山岳事故調査報告に見る事故の態様、場所、時間帯の傾向

雪崩の風圧で飛ばされることも

日常の喧騒を離れて雄大な大自然を満喫できる山登りをする際に、はじめから雪崩や転落などの事故を考えたくないのは誰しも同じです。しかし一方で、自分は経験も技術も備わっているから大丈夫という意識が潜んでいることも否めません。

よほど危険な仕事に従事していない限り、日常生活は危険に晒されているわけではないため、例え身近に緊急事態が発生しても、他人事と考えてしまい、無意識に事態を楽観視してしまうことがあるといいます。これが災害時の心理状態でいうところの「正常化の偏見」です。

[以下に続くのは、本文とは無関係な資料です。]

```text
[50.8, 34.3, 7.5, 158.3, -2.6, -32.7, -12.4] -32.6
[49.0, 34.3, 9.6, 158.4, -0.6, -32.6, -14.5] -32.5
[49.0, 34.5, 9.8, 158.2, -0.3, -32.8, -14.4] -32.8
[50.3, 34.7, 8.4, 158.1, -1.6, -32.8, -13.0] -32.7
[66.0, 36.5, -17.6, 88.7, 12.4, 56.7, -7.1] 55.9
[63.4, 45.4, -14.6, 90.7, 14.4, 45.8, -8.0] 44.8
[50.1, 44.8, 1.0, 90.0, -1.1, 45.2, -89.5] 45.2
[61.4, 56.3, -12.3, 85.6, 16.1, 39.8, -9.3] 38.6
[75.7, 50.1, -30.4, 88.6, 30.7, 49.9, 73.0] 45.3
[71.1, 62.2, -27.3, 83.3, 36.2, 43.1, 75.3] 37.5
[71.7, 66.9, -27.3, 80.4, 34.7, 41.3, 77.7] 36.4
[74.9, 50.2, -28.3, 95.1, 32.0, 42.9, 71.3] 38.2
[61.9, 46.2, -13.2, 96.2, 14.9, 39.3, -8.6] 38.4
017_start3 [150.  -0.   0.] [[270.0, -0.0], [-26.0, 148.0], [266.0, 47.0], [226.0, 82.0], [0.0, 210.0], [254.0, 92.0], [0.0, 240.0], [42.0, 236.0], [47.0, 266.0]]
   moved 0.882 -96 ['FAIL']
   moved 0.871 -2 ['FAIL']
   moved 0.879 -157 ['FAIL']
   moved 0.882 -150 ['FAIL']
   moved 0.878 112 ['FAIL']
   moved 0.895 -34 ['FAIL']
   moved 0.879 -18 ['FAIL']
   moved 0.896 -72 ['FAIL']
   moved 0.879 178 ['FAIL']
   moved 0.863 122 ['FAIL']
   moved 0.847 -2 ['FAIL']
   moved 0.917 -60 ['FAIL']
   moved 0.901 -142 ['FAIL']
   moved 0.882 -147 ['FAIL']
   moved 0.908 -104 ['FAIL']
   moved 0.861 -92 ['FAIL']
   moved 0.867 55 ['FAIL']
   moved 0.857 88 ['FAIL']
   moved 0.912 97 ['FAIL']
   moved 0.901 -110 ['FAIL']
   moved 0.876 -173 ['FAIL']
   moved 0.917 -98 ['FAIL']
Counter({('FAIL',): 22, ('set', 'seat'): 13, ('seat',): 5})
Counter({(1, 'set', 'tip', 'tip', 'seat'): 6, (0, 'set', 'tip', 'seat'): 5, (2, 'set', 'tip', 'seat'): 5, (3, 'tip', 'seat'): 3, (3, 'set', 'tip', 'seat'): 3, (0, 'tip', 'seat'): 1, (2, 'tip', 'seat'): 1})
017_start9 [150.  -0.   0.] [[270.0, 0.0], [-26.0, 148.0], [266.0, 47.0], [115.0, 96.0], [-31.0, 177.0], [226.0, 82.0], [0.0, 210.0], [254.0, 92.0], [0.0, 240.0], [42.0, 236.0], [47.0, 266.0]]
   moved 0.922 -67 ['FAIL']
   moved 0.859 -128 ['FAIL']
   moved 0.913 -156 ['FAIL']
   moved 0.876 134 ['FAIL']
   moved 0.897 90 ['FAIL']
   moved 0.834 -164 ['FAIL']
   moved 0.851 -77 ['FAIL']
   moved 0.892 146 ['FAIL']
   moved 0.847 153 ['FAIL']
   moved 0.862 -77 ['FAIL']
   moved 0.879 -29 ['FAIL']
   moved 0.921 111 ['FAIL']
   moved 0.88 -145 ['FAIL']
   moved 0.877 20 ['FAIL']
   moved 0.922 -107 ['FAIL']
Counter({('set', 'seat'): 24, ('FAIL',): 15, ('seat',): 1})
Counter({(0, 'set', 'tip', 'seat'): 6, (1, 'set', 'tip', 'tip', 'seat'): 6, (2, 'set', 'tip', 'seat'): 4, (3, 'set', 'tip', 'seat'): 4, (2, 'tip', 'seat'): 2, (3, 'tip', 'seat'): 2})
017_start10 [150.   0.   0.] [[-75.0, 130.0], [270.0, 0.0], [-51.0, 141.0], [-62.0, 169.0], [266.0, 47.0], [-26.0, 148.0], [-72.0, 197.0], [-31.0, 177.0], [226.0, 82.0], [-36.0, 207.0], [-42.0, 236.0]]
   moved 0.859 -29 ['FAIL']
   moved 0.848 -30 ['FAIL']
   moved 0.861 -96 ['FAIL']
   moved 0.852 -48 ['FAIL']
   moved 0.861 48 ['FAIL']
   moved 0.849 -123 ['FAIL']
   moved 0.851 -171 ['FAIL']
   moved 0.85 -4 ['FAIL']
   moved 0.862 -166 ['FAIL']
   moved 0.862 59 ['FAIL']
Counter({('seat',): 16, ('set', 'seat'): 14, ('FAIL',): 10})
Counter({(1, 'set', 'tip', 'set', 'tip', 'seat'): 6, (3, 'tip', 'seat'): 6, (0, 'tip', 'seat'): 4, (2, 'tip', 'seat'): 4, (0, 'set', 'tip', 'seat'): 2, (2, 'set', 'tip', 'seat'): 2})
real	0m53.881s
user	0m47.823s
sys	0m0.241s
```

緊急事態は時と場所を選ばずに差別なく突然やってきます。自分だけ避けてくれるという保障はどこにもありません。災害では非難行動の一瞬の立ち遅れに潜む心理状態が問題視されています。自分の性格や力量を測り、自分の安全に対する幅を決めておきましょう。他人と一緒ではなく、いざという時はは自分の物差しで判断できる力を養うことが重要です。

事故や災害は「時と場所を選ばず」起こることがほとんどです。しかし、近年の山岳事故調査報告では事故の態様、場所、時間帯などに傾向が見られます。まず、年齢層で多いのは、「中高年」、うち女性の割合が高くなっています。

態様(事故の最終原因)としては、登山(下山)中の道迷い、滑落、転倒、病気、転落などが上位を占めています。次に長期入院や後遺症が残る事故が多くなっており、無傷ではすみません。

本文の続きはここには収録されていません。